Clinically suspicious
SKIN LESION, LEFT UPPER ARM, PUNCH BIOPSY: - BENIGN INTRADERMAL NEVUS, INCOMPLETELY EXCISED. COMMENT: HMB-45 marks very rare superficial cells. Ki-67 staining does not show apparent melanocyte staining. MITF marks the melanocytes and demonstrates maturation of the melanocytes with depth.
Micro
The sections show melanocytes in the dermis separated from the epidermis by a Grenz zone.
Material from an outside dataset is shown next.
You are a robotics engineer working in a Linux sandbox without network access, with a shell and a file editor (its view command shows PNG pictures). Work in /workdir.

The lesion is symmetrical in its architecture and pigment distribution. Superficially, melanocytes are in nests. Melanocytes mature with depth. No mitotic activity is appreciated.
The lesion is completely excised in the plane of section.
IDN with congenital features
The sections show melanocytes in the dermis separated from the epidermis by a Grenz zone. The lesion is symmetrical in its architecture. Superficially, melanocytes are in nests. Melanocytes mature with depth and track along adnexal structures. No mitotic activity is appreciated. The lesion is incompletely excised in the plane of section.